This year’s convention will feature speakers; panel discussions about the pulps’ literary value as well as their famously eye-catching cover art; and about 70 dealers of everything from collectibles to new pulp-inspired books. And while much of the attraction is for folks who appreciate the pulps for their own merits, the convention does nod to the magazines’ formative influence.

“We do kind of salute them by pointing out how what people read today and actually watch on television and movies, a lot of it was inspired by the pulps,” said Chomko, who lives in Allentown, Pa. “It’s where American detective fiction and science fiction and other popular types of fiction developed.”

With their two-fisted heroes, the pulps were pretty dude-centric; those lurid covers often featured scantily-clad women (and the occasional femme fatale). Still, characters like the crime-fighter Doc Savage and the better-known Shadow are acknowledged precursors of even the earliest major comic-book superheroes, including Superman and Batman. Outer-space adventurer Buck Rogers – who originated in the pulps before rising to fame in the funny papers – was among the influences that led George Lucas to create “Star Wars.”

Other characters born on pulp include Tarzan, Zorro, Conan the Barbarian, Cthulhu, Hopalong Cassidy, and John Carter of Mars.

Famed science-fiction writers Isaac Asimov, Arthur C. Clarke, and Robert Heinlein all got their starts writing for the pulps. Dashiell Hammett wrote for the pulps, and introduced Sam Spade in a five-part Black Mask serial titled “The Maltese Falcon.” Detective-fiction giants Raymond Chandler and James M. Cain also got their starts in pulp magazines.

Pulps mostly stopped publishing by around 1950, driven out by television and other cultural changes. But that wasn’t their last act.

Reprints issued in the 1960s got into the hands of people like Craig McDonald, an Ohio kid. Reading the exploits of The Shadow and Doc Savage led him directly to Hemingway, whose terse style is often linked to the pulps. McDonald went on to become a journalist and novelist. He’s published 24 books, and is best known for his mid-century historical fictions featuring fictional Black Mask writer Hector Lassiter, who rubs shoulders with the likes of Hemingway, Orson Welles, and Ian Fleming.

“Pulps are often looked down upon as being kind of lowbrow, not literature. But in my case they were a gateway to literature,” said McDonald. “So that’s where the love began.”

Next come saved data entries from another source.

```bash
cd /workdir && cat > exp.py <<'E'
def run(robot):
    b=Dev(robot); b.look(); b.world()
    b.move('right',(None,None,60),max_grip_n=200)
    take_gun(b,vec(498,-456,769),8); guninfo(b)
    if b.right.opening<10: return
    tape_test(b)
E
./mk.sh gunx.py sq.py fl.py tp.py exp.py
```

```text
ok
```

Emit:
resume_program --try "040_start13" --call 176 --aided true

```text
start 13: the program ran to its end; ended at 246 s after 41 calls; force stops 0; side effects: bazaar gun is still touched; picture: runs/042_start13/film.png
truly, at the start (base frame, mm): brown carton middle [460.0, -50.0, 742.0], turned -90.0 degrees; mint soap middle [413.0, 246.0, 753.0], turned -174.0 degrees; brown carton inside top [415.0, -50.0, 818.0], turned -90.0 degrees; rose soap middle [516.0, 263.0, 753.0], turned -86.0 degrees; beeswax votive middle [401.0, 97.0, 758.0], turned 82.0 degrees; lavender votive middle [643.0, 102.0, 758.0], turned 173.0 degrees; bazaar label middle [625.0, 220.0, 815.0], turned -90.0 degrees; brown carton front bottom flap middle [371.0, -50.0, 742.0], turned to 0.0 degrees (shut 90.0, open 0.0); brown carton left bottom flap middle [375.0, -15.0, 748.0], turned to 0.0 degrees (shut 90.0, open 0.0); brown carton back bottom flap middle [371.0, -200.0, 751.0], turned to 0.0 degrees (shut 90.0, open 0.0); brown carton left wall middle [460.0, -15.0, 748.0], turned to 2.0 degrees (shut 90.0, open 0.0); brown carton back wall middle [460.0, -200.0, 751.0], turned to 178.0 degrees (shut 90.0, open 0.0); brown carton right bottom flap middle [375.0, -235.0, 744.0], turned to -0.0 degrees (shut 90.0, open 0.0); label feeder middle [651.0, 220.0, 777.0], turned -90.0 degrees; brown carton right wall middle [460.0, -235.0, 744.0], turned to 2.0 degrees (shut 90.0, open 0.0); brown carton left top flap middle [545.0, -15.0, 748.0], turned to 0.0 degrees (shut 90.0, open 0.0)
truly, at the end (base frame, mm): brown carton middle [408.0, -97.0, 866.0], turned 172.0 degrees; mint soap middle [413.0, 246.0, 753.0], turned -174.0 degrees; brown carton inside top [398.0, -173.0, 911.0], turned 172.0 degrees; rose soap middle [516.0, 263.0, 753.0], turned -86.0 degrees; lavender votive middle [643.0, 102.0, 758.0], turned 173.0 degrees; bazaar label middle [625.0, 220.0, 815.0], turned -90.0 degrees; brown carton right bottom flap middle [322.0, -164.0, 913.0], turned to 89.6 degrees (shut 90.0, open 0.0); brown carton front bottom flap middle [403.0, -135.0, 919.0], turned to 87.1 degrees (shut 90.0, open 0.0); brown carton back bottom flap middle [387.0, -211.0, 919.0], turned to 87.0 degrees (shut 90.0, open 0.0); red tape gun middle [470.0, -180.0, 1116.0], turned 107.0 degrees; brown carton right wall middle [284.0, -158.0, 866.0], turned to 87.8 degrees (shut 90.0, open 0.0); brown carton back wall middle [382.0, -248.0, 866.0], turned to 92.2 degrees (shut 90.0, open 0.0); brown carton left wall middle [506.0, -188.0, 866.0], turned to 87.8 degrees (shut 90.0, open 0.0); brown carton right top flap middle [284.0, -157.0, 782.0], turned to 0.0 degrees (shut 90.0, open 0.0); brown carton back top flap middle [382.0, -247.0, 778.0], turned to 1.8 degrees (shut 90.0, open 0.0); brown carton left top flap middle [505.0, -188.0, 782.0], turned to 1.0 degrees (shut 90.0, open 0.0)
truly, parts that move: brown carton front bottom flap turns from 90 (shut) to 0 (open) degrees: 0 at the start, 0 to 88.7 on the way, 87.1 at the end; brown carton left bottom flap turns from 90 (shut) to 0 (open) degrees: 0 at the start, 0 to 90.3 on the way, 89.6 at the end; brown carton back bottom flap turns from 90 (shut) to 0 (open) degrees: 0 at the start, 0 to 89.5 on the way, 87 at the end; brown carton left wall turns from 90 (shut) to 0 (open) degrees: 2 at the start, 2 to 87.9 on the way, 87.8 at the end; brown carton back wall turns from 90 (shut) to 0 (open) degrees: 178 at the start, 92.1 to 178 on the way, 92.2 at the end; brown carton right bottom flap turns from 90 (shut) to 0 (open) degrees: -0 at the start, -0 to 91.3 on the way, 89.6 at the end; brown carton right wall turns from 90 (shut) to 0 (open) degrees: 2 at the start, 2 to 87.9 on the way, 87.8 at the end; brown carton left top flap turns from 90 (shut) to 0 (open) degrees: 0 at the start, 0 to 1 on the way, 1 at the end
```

McDonald, who lives in Columbus is among the dealers at this year’s PulpFest. He’s also one of the panelists on the discussion “Bringing the Pulps to the 21st Century – The Writers.” He’ll also co-host a look at Hemingway and Hammett titled “Influence or Coincidence?”

Other PulpFest 50 attractions include the retrospective panel discussion “Fifty Years of PulpFest” and programs on Doc Savage, Tarzan creator Edgar Rice Burroughs, and famed Western illustrator Nick Eggenhoffer. There’s also a pulp-themed estate auction, and commemorations of the 90th anniversaries of both Dime Mystery and Dime Western magazines, both published by Popular Publications.

PulpFest is a ticketed event. A complete schedule is here.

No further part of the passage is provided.